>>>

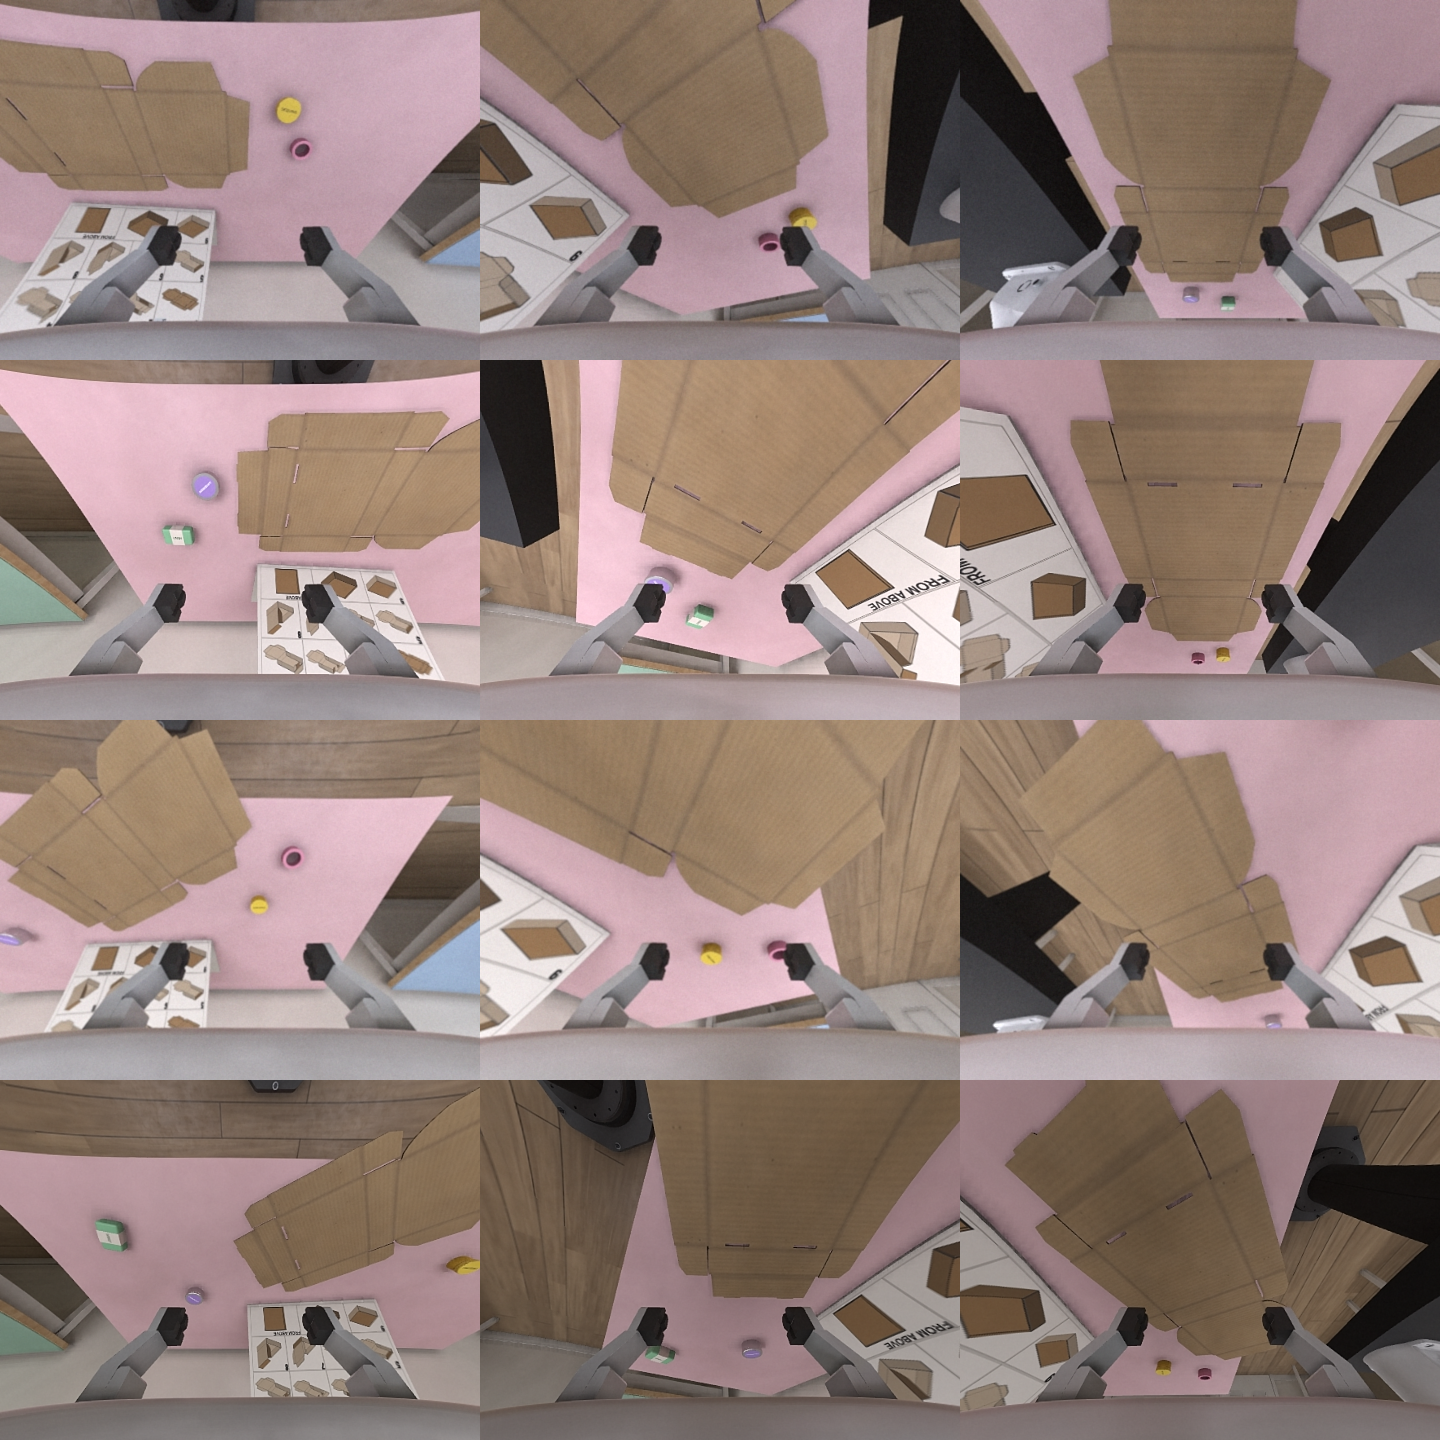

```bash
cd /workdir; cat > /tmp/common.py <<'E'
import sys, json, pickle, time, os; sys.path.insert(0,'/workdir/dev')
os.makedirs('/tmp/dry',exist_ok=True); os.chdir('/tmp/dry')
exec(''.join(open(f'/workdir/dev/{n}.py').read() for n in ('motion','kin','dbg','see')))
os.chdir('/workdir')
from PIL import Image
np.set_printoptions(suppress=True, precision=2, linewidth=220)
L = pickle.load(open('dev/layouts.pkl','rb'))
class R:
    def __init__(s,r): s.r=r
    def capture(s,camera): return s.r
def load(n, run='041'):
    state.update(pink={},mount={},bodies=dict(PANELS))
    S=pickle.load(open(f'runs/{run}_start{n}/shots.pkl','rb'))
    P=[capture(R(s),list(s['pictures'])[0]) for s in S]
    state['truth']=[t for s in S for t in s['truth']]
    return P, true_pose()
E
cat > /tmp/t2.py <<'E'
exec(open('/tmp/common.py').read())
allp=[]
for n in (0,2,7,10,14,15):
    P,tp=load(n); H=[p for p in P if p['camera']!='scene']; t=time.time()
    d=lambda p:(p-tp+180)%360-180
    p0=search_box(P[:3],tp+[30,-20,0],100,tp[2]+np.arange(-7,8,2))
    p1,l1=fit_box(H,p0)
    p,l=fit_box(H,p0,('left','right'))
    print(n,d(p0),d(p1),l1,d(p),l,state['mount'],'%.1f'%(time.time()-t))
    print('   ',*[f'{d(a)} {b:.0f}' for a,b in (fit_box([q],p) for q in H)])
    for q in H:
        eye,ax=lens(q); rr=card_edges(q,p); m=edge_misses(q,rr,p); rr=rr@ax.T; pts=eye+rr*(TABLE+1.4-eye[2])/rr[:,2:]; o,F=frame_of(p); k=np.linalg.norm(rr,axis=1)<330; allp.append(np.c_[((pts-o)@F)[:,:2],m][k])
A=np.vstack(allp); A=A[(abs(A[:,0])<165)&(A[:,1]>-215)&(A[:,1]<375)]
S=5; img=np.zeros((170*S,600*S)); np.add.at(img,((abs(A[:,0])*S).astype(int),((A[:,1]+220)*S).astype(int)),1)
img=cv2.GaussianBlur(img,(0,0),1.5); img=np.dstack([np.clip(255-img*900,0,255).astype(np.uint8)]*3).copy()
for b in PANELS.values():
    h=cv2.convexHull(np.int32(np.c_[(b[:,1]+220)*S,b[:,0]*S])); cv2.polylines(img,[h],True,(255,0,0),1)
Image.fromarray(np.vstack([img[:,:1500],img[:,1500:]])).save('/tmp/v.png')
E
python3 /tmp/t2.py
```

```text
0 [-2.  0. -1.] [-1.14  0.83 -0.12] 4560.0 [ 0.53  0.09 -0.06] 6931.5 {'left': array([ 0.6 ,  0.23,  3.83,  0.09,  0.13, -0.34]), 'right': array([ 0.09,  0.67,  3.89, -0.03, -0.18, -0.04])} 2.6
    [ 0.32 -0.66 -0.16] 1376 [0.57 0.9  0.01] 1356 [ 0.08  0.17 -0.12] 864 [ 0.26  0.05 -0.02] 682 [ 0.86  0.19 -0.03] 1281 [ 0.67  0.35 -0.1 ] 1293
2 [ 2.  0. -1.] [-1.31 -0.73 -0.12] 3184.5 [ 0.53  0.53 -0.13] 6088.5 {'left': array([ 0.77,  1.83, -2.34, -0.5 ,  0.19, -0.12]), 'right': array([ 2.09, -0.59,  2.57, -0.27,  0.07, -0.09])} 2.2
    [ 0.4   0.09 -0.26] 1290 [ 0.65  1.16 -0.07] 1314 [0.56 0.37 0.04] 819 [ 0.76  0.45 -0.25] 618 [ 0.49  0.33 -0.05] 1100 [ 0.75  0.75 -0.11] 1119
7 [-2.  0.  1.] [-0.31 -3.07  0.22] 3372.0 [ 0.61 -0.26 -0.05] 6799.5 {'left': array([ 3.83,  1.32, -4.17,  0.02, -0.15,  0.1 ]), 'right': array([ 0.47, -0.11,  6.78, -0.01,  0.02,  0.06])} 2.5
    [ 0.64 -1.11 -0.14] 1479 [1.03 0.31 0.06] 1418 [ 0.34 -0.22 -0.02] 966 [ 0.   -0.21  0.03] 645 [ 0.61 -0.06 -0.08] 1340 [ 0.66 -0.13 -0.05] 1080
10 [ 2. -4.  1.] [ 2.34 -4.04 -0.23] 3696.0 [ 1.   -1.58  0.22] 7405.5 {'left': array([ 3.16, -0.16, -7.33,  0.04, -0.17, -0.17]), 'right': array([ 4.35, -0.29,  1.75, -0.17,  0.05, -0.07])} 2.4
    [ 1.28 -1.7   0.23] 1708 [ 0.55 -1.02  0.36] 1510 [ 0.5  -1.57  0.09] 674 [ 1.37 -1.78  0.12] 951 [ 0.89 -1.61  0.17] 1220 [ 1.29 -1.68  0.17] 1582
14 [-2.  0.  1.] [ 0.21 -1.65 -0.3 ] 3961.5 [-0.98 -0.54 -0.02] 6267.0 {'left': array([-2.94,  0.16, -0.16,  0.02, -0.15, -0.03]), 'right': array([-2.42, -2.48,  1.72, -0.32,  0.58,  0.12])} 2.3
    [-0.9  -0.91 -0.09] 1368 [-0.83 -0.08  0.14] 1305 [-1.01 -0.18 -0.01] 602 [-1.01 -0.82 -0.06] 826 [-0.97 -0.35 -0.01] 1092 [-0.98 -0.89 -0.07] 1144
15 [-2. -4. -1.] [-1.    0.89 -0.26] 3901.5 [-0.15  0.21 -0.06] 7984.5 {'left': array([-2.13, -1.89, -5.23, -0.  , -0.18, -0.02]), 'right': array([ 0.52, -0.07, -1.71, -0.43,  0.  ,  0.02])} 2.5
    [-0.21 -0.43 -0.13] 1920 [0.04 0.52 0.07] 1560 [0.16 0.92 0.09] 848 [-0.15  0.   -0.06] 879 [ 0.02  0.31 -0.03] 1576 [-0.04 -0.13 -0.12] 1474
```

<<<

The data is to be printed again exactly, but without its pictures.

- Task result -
```bash
cd /workdir; cat > /tmp/common.py <<'E'
import sys, json, pickle, time, os; sys.path.insert(0,'/workdir/dev')
os.makedirs('/tmp/dry',exist_ok=True); os.chdir('/tmp/dry')
exec(''.join(open(f'/workdir/dev/{n}.py').read() for n in ('motion','kin','dbg','see')))
os.chdir('/workdir')
from PIL import Image
np.set_printoptions(suppress=True, precision=2, linewidth=220)
L = pickle.load(open('dev/layouts.pkl','rb'))
class R:
    def __init__(s,r): s.r=r
    def capture(s,camera): return s.r
def load(n, run='041'):
    state.update(pink={},mount={},bodies=dict(PANELS))
    S=pickle.load(open(f'runs/{run}_start{n}/shots.pkl','rb'))
    P=[capture(R(s),list(s['pictures'])[0]) for s in S]
    state['truth']=[t for s in S for t in s['truth']]
    return P, true_pose()
E
cat > /tmp/t2.py <<'E'
exec(open('/tmp/common.py').read())
allp=[]
for n in (0,2,7,10,14,15):
    P,tp=load(n); H=[p for p in P if p['camera']!='scene']; t=time.time()
    d=lambda p:(p-tp+180)%360-180
    p0=search_box(P[:3],tp+[30,-20,0],100,tp[2]+np.arange(-7,8,2))
    p1,l1=fit_box(H,p0)
    p,l=fit_box(H,p0,('left','right'))
    print(n,d(p0),d(p1),l1,d(p),l,state['mount'],'%.1f'%(time.time()-t))
    print('   ',*[f'{d(a)} {b:.0f}' for a,b in (fit_box([q],p) for q in H)])
    for q in H:
        eye,ax=lens(q); rr=card_edges(q,p); m=edge_misses(q,rr,p); rr=rr@ax.T; pts=eye+rr*(TABLE+1.4-eye[2])/rr[:,2:]; o,F=frame_of(p); k=np.linalg.norm(rr,axis=1)<330; allp.append(np.c_[((pts-o)@F)[:,:2],m][k])
A=np.vstack(allp); A=A[(abs(A[:,0])<165)&(A[:,1]>-215)&(A[:,1]<375)]
S=5; img=np.zeros((170*S,600*S)); np.add.at(img,((abs(A[:,0])*S).astype(int),((A[:,1]+220)*S).astype(int)),1)
img=cv2.GaussianBlur(img,(0,0),1.5); img=np.dstack([np.clip(255-img*900,0,255).astype(np.uint8)]*3).copy()
for b in PANELS.values():
    h=cv2.convexHull(np.int32(np.c_[(b[:,1]+220)*S,b[:,0]*S])); cv2.polylines(img,[h],True,(255,0,0),1)
Image.fromarray(np.vstack([img[:,:1500],img[:,1500:]])).save('/tmp/v.png')
E
python3 /tmp/t2.py
```

```text
0 [-2.  0. -1.] [-1.14  0.83 -0.12] 4560.0 [ 0.53  0.09 -0.06] 6931.5 {'left': array([ 0.6 ,  0.23,  3.83,  0.09,  0.13, -0.34]), 'right': array([ 0.09,  0.67,  3.89, -0.03, -0.18, -0.04])} 2.6
    [ 0.32 -0.66 -0.16] 1376 [0.57 0.9  0.01] 1356 [ 0.08  0.17 -0.12] 864 [ 0.26  0.05 -0.02] 682 [ 0.86  0.19 -0.03] 1281 [ 0.67  0.35 -0.1 ] 1293
2 [ 2.  0. -1.] [-1.31 -0.73 -0.12] 3184.5 [ 0.53  0.53 -0.13] 6088.5 {'left': array([ 0.77,  1.83, -2.34, -0.5 ,  0.19, -0.12]), 'right': array([ 2.09, -0.59,  2.57, -0.27,  0.07, -0.09])} 2.2
    [ 0.4   0.09 -0.26] 1290 [ 0.65  1.16 -0.07] 1314 [0.56 0.37 0.04] 819 [ 0.76  0.45 -0.25] 618 [ 0.49  0.33 -0.05] 1100 [ 0.75  0.75 -0.11] 1119
7 [-2.  0.  1.] [-0.31 -3.07  0.22] 3372.0 [ 0.61 -0.26 -0.05] 6799.5 {'left': array([ 3.83,  1.32, -4.17,  0.02, -0.15,  0.1 ]), 'right': array([ 0.47, -0.11,  6.78, -0.01,  0.02,  0.06])} 2.5
    [ 0.64 -1.11 -0.14] 1479 [1.03 0.31 0.06] 1418 [ 0.34 -0.22 -0.02] 966 [ 0.   -0.21  0.03] 645 [ 0.61 -0.06 -0.08] 1340 [ 0.66 -0.13 -0.05] 1080
10 [ 2. -4.  1.] [ 2.34 -4.04 -0.23] 3696.0 [ 1.   -1.58  0.22] 7405.5 {'left': array([ 3.16, -0.16, -7.33,  0.04, -0.17, -0.17]), 'right': array([ 4.35, -0.29,  1.75, -0.17,  0.05, -0.07])} 2.4
    [ 1.28 -1.7   0.23] 1708 [ 0.55 -1.02  0.36] 1510 [ 0.5  -1.57  0.09] 674 [ 1.37 -1.78  0.12] 951 [ 0.89 -1.61  0.17] 1220 [ 1.29 -1.68  0.17] 1582
14 [-2.  0.  1.] [ 0.21 -1.65 -0.3 ] 3961.5 [-0.98 -0.54 -0.02] 6267.0 {'left': array([-2.94,  0.16, -0.16,  0.02, -0.15, -0.03]), 'right': array([-2.42, -2.48,  1.72, -0.32,  0.58,  0.12])} 2.3
    [-0.9  -0.91 -0.09] 1368 [-0.83 -0.08  0.14] 1305 [-1.01 -0.18 -0.01] 602 [-1.01 -0.82 -0.06] 826 [-0.97 -0.35 -0.01] 1092 [-0.98 -0.89 -0.07] 1144
15 [-2. -4. -1.] [-1.    0.89 -0.26] 3901.5 [-0.15  0.21 -0.06] 7984.5 {'left': array([-2.13, -1.89, -5.23, -0.  , -0.18, -0.02]), 'right': array([ 0.52, -0.07, -1.71, -0.43,  0.  ,  0.02])} 2.5
    [-0.21 -0.43 -0.13] 1920 [0.04 0.52 0.07] 1560 [0.16 0.92 0.09] 848 [-0.15  0.   -0.06] 879 [ 0.02  0.31 -0.03] 1576 [-0.04 -0.13 -0.12] 1474
```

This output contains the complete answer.